Many aspects of Apple’s iPhone 6 are indeed, as the company has stated, “bigger than bigger” — from screen size to sales numbers. But at least one thing about the phone is spectacularly small: its energy consumption.
In September, a study by Opower revealed that charging the iPhone 6 costs just $0.47 a year. Fueling a 6 Plus model will run you only a nickel more than that. In a whole-home context, charging these devices (and comparable phones) represents around 0.04 percent of the average U.S. home’s electric bill.
And on net, the rise of smartphones — with 1.3 billion shipped this year alone — is actually likely to decrease the world’s overall energy consumption. How so? Many consumers are using their smartphones to consume media they would otherwise watch on bigger, energy-hogging devices, like computers and televisions.
On land and at sea, 2014 was a scorcher.
This year, the combined global land/ocean average surface temperature has exceeded the 20th-century average by 1.22°F (0.68°C). Meteorologists expect that 2014 will surpass 2010 as the warmest year since record-keeping began in 1880.
Countries around the globe are feeling the heat. China’s January was the second-hottest of all time, Norwegians flocked to the beach during the warmest spring in history, and California endured its hottest (and one of its driest) years ever. Likewise, measurements of global sea-surface temperatures have never been higher.
By the end of 2014, fourteen of the fifteen warmest years on record will have occurred in the 21st century, coinciding with a sustained increase in atmospheric greenhouse gas concentrations. The earth has now undergone 38 consecutive years in which the annual average global temperature is anomalously high.

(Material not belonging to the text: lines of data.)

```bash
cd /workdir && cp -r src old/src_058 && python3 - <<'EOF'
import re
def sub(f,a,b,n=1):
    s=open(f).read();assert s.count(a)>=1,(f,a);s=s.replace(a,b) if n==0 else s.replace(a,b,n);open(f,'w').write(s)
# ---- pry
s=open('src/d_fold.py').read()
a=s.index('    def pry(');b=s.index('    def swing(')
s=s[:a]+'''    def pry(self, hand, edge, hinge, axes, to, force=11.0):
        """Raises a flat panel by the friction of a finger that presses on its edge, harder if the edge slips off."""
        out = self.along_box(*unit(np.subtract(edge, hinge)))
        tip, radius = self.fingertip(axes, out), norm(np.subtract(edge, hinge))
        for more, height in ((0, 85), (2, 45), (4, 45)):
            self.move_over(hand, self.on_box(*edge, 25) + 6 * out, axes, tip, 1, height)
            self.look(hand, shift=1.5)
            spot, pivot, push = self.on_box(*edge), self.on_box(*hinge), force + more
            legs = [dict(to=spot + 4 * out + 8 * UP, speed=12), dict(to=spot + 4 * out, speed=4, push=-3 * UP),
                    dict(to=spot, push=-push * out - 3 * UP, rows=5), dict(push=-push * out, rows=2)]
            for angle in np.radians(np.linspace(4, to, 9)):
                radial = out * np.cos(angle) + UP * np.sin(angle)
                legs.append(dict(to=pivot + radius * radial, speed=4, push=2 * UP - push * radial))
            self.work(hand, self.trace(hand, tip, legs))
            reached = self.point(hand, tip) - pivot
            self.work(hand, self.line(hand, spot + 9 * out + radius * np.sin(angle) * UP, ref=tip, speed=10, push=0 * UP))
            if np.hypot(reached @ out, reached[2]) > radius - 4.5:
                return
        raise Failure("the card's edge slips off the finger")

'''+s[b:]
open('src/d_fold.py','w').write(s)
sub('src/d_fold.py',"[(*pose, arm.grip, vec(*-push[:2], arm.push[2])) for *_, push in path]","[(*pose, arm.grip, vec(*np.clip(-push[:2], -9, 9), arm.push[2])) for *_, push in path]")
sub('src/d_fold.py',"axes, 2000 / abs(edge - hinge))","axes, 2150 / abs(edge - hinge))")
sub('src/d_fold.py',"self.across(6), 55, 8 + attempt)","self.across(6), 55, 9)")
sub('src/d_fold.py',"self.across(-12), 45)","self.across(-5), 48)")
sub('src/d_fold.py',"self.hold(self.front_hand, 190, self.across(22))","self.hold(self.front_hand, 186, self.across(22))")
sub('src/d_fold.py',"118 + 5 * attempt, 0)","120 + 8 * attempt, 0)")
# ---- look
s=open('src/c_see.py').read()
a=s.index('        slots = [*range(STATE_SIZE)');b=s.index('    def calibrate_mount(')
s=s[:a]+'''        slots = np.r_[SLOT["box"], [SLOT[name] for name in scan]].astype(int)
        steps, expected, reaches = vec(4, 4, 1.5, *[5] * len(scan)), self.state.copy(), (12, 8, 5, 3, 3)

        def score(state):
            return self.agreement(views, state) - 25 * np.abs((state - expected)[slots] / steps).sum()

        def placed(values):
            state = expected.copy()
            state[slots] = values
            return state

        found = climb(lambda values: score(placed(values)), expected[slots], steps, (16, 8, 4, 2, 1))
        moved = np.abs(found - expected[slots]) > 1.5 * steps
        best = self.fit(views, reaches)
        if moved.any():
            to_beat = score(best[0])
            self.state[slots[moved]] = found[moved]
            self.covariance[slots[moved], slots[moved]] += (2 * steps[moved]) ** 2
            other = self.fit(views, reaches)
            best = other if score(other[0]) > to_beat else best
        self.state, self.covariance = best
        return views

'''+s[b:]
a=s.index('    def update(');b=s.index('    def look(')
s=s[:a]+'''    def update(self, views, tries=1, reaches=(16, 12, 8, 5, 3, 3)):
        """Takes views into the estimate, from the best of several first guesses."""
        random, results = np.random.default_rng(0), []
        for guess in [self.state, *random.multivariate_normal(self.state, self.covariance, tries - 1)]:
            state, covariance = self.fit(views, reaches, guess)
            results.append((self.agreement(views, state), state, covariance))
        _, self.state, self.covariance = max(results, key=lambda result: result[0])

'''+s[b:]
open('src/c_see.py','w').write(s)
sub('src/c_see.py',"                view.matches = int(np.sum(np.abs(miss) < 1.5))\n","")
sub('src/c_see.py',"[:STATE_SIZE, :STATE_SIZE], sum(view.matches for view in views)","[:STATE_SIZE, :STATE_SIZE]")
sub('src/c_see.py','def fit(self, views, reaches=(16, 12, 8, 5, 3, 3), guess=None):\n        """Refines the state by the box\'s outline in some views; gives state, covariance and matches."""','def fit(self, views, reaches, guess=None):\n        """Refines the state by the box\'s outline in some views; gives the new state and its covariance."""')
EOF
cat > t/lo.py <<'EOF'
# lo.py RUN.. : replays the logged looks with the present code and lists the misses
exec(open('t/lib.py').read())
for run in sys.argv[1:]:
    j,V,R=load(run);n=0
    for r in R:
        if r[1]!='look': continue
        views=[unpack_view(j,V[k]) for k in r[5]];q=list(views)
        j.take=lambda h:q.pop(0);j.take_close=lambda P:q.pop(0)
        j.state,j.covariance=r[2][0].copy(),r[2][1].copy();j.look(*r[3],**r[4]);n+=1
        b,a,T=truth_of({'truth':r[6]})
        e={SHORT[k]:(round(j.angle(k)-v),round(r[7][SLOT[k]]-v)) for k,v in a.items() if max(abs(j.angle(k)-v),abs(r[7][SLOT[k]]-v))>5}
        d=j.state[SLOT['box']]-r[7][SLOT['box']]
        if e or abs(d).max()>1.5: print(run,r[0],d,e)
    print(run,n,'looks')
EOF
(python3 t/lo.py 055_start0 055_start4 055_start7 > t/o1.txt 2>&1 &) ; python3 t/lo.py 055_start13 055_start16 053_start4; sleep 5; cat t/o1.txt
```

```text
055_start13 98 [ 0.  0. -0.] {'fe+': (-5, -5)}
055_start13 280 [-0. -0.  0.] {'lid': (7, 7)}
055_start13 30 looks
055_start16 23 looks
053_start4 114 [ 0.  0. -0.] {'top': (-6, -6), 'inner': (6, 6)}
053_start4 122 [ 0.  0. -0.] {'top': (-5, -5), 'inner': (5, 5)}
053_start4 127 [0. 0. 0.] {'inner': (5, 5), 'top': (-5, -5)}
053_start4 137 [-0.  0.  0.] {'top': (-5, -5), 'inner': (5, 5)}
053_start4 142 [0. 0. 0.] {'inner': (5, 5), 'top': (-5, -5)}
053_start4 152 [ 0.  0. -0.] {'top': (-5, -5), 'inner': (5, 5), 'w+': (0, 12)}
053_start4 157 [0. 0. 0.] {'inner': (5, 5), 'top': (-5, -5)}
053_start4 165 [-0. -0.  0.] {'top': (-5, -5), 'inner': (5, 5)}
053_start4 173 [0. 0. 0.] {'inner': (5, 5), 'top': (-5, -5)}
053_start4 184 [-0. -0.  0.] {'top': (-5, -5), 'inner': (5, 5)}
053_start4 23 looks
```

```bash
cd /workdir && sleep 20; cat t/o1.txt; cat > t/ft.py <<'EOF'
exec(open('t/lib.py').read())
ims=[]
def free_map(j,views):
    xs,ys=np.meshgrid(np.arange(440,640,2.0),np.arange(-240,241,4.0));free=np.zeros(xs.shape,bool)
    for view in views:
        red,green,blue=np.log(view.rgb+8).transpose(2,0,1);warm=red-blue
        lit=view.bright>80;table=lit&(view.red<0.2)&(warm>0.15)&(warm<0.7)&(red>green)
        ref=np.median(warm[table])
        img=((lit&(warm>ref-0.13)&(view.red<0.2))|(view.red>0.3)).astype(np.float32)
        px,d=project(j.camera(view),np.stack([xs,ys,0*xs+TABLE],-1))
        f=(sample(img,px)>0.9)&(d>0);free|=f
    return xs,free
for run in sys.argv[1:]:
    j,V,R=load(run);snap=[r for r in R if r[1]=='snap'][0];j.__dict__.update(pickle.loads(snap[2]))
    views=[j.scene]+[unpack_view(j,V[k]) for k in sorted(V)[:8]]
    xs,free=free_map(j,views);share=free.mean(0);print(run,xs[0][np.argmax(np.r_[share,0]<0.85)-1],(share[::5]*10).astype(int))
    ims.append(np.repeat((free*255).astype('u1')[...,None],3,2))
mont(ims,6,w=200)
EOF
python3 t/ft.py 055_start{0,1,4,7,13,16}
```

For most of 2014, it seemed all but assured that President Obama’s landmark Clean Power Plan — the first-ever carbon standard for U.S. power plants — would be the biggest climate policy news of the year. But that notion went out the window in November, when the United States and China surprised the world with a dramatic joint commitment to cutting carbon pollution.
The bilateral agreement stipulates that America will emit 26 percent to 28 percent less carbon in 2025 than it did in 2005. In return, China will cap its soaring greenhouse gas emissions no later than 2030. To meet that goal, President Xi Jinping said China will plug as much as 1 billion kilowatts of zero-carbon electric generation capacity into the grid — enough solar, wind, and nuclear capacity to rival the entire U.S. fleet of power plants.
Perhaps most significant of all: by committing the world’s two largest carbon polluters to action, the U.S.-China partnership sets the stage for a global climate pact at the upcoming U.N. Climate Change Conference in 2015.
At the 2014 World Cup, Brazil’s power grid was far more reliable than its soccer team.
Keeping the country’s lights, TVs, and tournament infrastructure running around the clock was no small feat. Brazil depends on hydropower for more than 75 percent of its electricity supply, but the region’s most serious drought in 40 years caused its primary hydroelectric reservoirs to dip to 30 percent capacity, leaving a critical gap in national power supply.
To avoid power disruptions during the Cup, the Brazilian government preemptively injected more than $5 billion into the country’s electric sector. The cash helped utilities replace lost hydroelectric generation with backup energy sources like imported natural gas.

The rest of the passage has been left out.